COLUMBUS: It's one
petition but three dramatically different issues.
Should patients have the right to sue their HMOs?
Should the state ensure employers aren't paying women and
minorities lower wages?
Should partisan politics be taken out of the process
in which legislative districts are drawn?
The Ohio AFL-CIO in the coming weeks will begin a petition drive
aimed at bringing these issues before voters this fall. Signing the
petition means supporting putting all three issues on the ballot.
But if legal precedent holds, voters in November will be able to
separately consider the merits of adding the amendments to the Ohio
Constitution.
It will take 335,422 signatures -- 10 percent of the vote in the
1998 gubernatorial elections -- before Aug. 9 to get the issues on
the November ballot. The language of the initiatives is still being
tweaked and must be approved by the attorney general, but
speculation is already swirling as to how voters will react to the
full plate of proposals.
``At first glance, they are a wide variety of issues but they
have a common theme of equity,'' said Rep. Betty Sutton,
D-Barberton.
Sutton has worked on at least two of the issues in the
legislature. She has supported legal protections for patients in
their dealing with HMOs over the past several years and last year
introduced a wage equity bill in the House that has gone nowhere.
``Without a doubt, the job is clearly not going to be done by the
legislature,'' Sutton said.
Therein lies a second common thread between the initiatives:
They've either died or are currently fading fast in this session of
the General Assembly.
Gov. Bob Taft during the 1998 campaign promised voters the right
to sue HMOs in his Patient Protection Plan, but last year the
measure was removed before the legislation reached the House floor.
Sutton's wage equity bill has been languishing in committee for
almost a year.
Differences among supporters of a redistricting initiative
introduced in January by Rep. Ron Amstutz, R-Wooster, could spell
the end of that proposal.
AFL-CIO President Bill Burga said the union expects it to be just
as rough a fight outside the legislature. Criticism of the
wage-equity proposal before its language is even complete ``smacks
of sexism,'' Burga said.
Sutton said if the initiative resembles her bill, it would
require employers to pay equal wages to people of different sex,
race or national origin but allow for differences in pay according
to seniority and the merit system.
The HMO tort proposal would need the renewed support of the
governor to help fend off what are sure to be aggressive insurance
company lobbying efforts, she said.
Taft spokesman Scott Milburn said the governor supported the
measure as it was worded in the original version of his Patient
Protection Plan, but is waiting until ballot language is complete
before weighing in on this proposal.
Burga said there will be three separate campaigns for the
initiatives. The union will run campaigns for the right to sue HMOs
and pay equity issues, he said, while the Ohio League of Women
Voters will continue leading the push for reforms in the
redistricting process.
A 1931 state Supreme Court case likely will mean the issues
appear separately on the November ballot. That case, State vs.
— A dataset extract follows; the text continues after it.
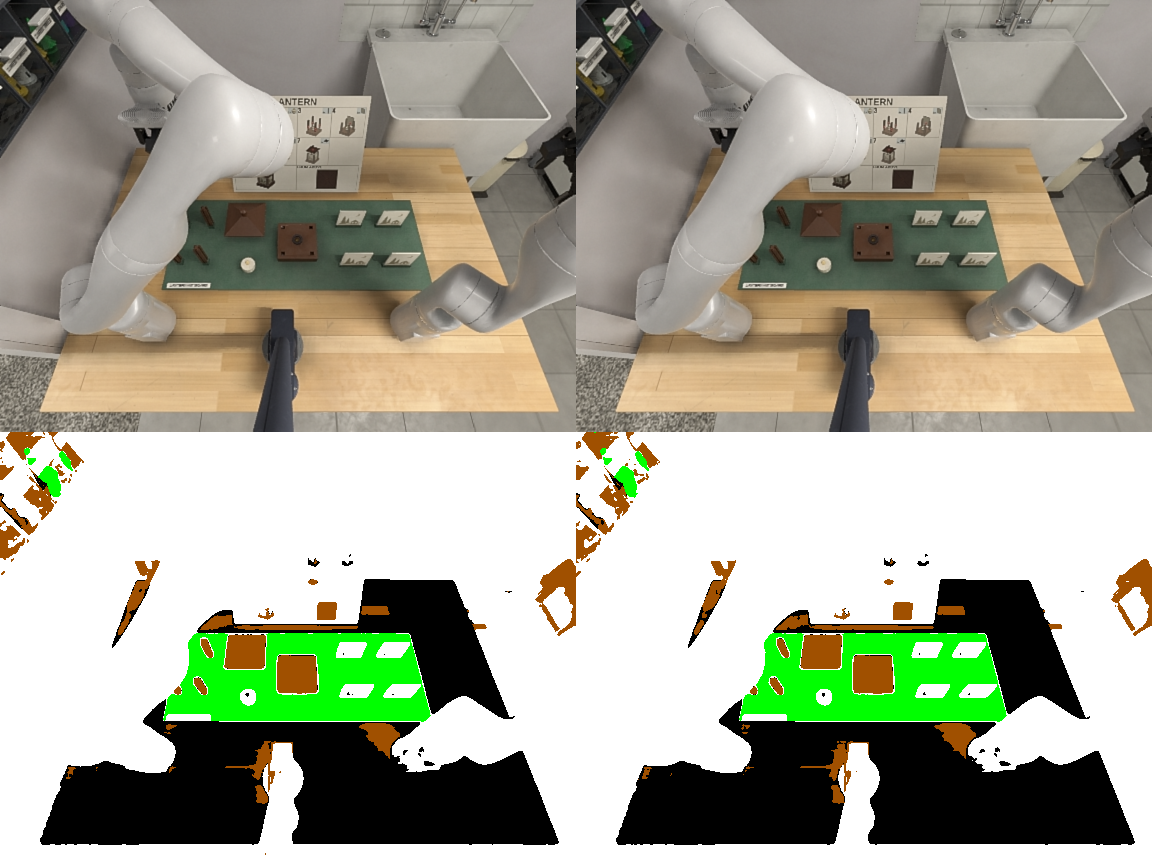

Bettman, is also part of the precedent that allows all three issues
to go on the ballot with a single petition signature.
The League of Women Voters has been working on the redistricting
issue for 30 years and has been collecting signatures since 1998 for
a ballot initiative, said Executive Director Kelly McFarland. The
league's proposal would make changes to the redistricting process
next year, while Amstutz's bill put off the changes until 2011.
The league expects its work to began anew with the AFL-CIO
campaign. Just ``one word difference'' between the league petitions
already collected and the new initiative would mean the old
signatures couldn't carry over to getting the issue on the ballot,
said league election-law specialist Peg Rosenfield.
Amstutz said another difference between his bill and the league's
proposal might be on the issue of minority districts. Legislative
districts have traditionally been redrawn by members of the
political party in power after each census. This sometimes leads to
``gerrymandering,'' or drawing districts in an unusual way to ensure
that a member of a particular political party is elected.
Both proposals seek to end this practice by creating a formula
based on population and other factors to draw districts. The
league's proposal includes a provision to ensure minority
representation; Amstutz said that measure is ``clearly
unconstitutional'' and is part of the reason redistricting reform is
stuck in committee.
The AFL-CIO is deciding whether the provision should be included
on its initiative. AFL-CIO President Burga said the final draft of
all the issues will be sent to the attorney general in the next week
or so.
The petitions will be printed after the language is approved, he
said, with the campaign set to begin in early May.